An international study has provided compelling evidence that we inherit more than a DNA blueprint from our mothers and fathers – we also inherit vital instructions on how to use this blueprint.
A new research study published today in Science has provided compelling evidence that we inherit more than DNA from our parents.
While DNA is often considered the blueprint of life, this study describes another layer of inherited information that is found within the DNA packaging, giving our cells vital instructions on how to read the blueprint.
The researchers used the fruit fly, Drosophila, to investigate how instructions other than DNA are passed from parent fruit flies to their offspring.
They found that additional instructions are contained in the proteins that package DNA, and that these instructions are not only carried to the next generation, but their inheritance is essential for completion of embryo development and survival.
UNSW Conjoint Senior Lecturer Dr Ozren Bogdanovic, with Sydney’s Garvan Institute of Medical Research, contributed to the study, which was led by Dr Nicola Iovino at the Max Planck Institute of Immunobiology and Epigenetics in Germany.
Epigenetics is the study of changes in gene activity caused by factors other than alteration of the underlying genetic code itself. Epigenetic changes can involve chemical modifications of DNA, or as the researchers studied here, of histones – the proteins that package DNA in the cell.
Dr Bogdanovic, who runs the Developmental Epigenomics Laboratory in Garvan’s Genomics and Epigenetics Division, explains: “Dynamic modifications to the histones that package our DNA occur throughout our life, and we know that these histone changes affect whether our genes are turned on or off,” he says.
“Think of epigenetics as an overlay of information for the DNA blueprint, telling our cells precisely when to switch each gene on or off.
“The big question is whether these epigenetic changes can be transmitted to our children – and how.
“Over the past few years, we’ve seen growing observational evidence that environmental influences – diet, stress or trauma, for instance – can lead to changes in individuals that are passed down to their children and grandchildren. However, the biological mechanisms involved are still poorly understood.”
The research team zeroed in on a specific epigenetic mark termed ‘H3K27me3’. In the cell nucleus, DNA is tightly packed around many histone bundles, composed of five types of histones. ‘H3K27me3’ signifies chemical modification of histone number 3.
These marks are found in humans as well as fruit flies and are specifically distributed throughout the genome, where they are known to interact with DNA, turning genes off, or repressing gene expression.
The scientists used an advanced genome-wide method called ChIP-seq, which sequences a cell’s DNA and precisely maps the location of bound proteins. They found that the histone marks were present throughout the genome in newly fertilised fruit fly embryos, indicating that the embryos inherited the pattern of marks from their parents.

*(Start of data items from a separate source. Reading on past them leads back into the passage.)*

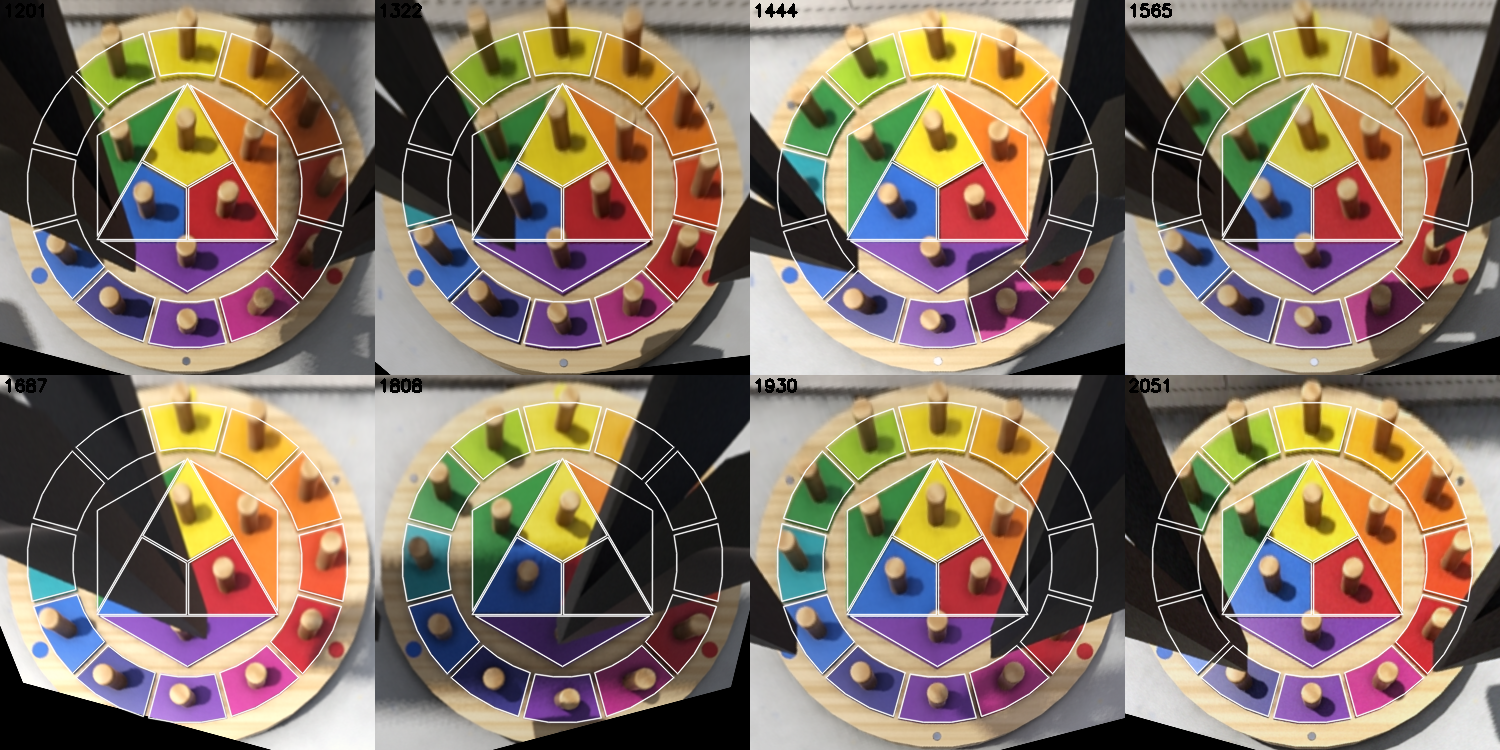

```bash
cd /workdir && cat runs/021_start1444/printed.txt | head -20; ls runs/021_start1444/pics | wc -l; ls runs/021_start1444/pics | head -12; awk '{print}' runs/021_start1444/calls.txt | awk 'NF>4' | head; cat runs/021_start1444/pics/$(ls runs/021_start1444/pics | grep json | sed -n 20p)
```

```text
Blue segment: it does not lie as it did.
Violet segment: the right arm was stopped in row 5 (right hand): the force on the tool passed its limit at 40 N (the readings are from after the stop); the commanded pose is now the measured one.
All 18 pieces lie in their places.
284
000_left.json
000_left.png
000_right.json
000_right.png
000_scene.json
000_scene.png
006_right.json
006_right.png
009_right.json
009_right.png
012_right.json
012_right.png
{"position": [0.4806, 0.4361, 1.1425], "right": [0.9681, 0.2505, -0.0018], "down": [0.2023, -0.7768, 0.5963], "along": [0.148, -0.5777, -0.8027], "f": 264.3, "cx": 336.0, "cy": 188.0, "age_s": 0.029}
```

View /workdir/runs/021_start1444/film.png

The researchers were then able to delete the histone marks from embryos by blocking the cellular enzyme that deposits the marks and were very surprised by their findings.
“Embryo development simply couldn’t progress without these epigenetic marks, meaning H3K27me3 is not only inherited, it is an essential regulator of development and vital for embryo survival,” says Dr Bogdanovic.
“In reproduction, when an egg is fertilised by a sperm cell, it undergoes extensive epigenetic reprogramming and, for a long time, it was assumed that any epigenetic traces from the parents were wiped away, leaving a clean DNA slate. This study definitively shows that this is not the case – we need some parental epigenetic traces to be left behind.
“Without this extra level of information, cells can’t interpret the DNA blueprint, and an organism cannot form.”
This is one of only a very few conclusive reports to demonstrate epigenetic mechanisms of transgenerational inheritance in animals, and the first one to comprehensively reveal the biological consequences of the loss of such a mechanism.
The research was performed on fruit flies, which have many biological mechanisms that are very similar to those in humans.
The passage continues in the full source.